Letters written after London en route to India
(December 1896 - January 1897)
Hotel Minerva, Florence,
20th Dec., 1896.
Tomorrow we reach Rome. I will most possibly come to see you day after tomorrow as it will be late in the night when we reach Rome. We stop at the Hotel Continental.
With all love and blessings,
To Swami Brahmananda
HOTEL MINERVA, FLORENCE,
20th December, 1896.
As you see, by this time I am on my way. Before leaving London, I got your letter and the pamphlet. Take no heed of Mazoomdar's madness. He surely has gone crazy with jealousy. Such foul language as he has used would only make people laugh at him in a civilised country. He has defeated his purpose by the use of such vulgar words.
All the same, we ought not to allow Hara Mohan or any one else to go and fight Brahmos and others in our name. The public must know that we have no quarrel with any sect, and if anybody provokes a quarrel, he is doing it on his own responsibility. Quarrelling and abusing each other are our national traits. Lazy, useless, vulgar, jealous, cowardly, and quarrelsome, that is what we are, Bengalis. Anyone who wants to be my friend must give up these. Neither do you allow Hara Mohan to print any book, because such printing as he does is only cheating the public.
If there are oranges in Calcutta, send a hundred to Madras care of Alasinga, so that I may have them when I reach Madras.
Mazoomdar writes that the Sayings of Shri Ramakrishna published in The Brahmavadin are not genuine and are lies! In that case ask Suresh Dutt and Ram Babu to give him the lie in The Indian Mirror. As I did not do anything about the collection of the Uktis (Sayings), I cannot say anything.
PS. Don't mind these fools; "No fool like an old fool" is the proverb. Let them bark a little. Their occupation is gone. Poor souls! Let them have a little satisfaction in barking.
To Sister Christine
On board Prinz Regent Luitpold
3rd January 1897.
By two p.m. today I reach Port Said. Asia once more. I have not heard from you [for] long. Hope everything is going on well with you. How are Mrs. Funke, Mrs. Phelps, and all other friends?

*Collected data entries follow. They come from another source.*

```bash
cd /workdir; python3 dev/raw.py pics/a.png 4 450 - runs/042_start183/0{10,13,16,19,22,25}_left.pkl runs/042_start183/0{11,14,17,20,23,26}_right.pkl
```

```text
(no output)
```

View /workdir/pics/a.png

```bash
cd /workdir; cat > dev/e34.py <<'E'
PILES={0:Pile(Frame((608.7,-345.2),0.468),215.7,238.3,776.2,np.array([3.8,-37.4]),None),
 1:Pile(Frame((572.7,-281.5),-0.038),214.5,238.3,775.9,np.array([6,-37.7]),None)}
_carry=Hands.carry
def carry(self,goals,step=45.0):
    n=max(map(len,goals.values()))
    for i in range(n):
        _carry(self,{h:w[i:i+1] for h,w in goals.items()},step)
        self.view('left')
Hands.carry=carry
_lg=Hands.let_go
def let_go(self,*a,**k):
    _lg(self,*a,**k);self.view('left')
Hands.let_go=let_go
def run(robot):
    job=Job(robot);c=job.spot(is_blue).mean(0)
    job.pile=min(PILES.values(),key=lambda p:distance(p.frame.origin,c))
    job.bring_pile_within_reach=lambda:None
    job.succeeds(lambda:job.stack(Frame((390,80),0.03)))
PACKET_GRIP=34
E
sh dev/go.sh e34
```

My love to all. Write when you feel like it.
To Miss Mary Hale
DAMPFER, "PRINZ-REGENT LEOPOLD"
3rd January, 1897.
I received your letter forwarded from London in Rome. It was very very kind of you to write such a beautiful letter, and I enjoyed every bit of it. I do not know anything about the evolution of the orchestra in Europe. We are nearing Port Said after four days of frightfully bad sailing from Naples. The ship is rolling as hard as she can, and you must pardon my scrawls under such circumstances.
From Suez begins Asia. Once more Asia. What am I? Asiatic, European, or American? I feel a curious medley of personalities in me. You didn't write anything about Dharmapala, his goings and doings. I am much more interested in him than in Gandhi.
I land in a few days at Colombo and mean to "do" Ceylon a bit. There was a time when Ceylon had more than 20 million inhabitants and a huge capital of which the ruins cover nearly a hundred square miles!
The Ceylonese are not Dravidians but pure Aryans. It was colonised from Bengal about 800 B.C., and they have kept a very clear history of their country from that time. It was the greatest trade centre of the ancient world, and Anuradhapuram was the London of the ancients.
I enjoyed Rome more than anything in the West, and after seeing Pompeii I have lost all regard for the so-called "Modern Civilisation". With the exception of steam and electricity they had everything else and infinitely more art conceptions and executions than the Moderns.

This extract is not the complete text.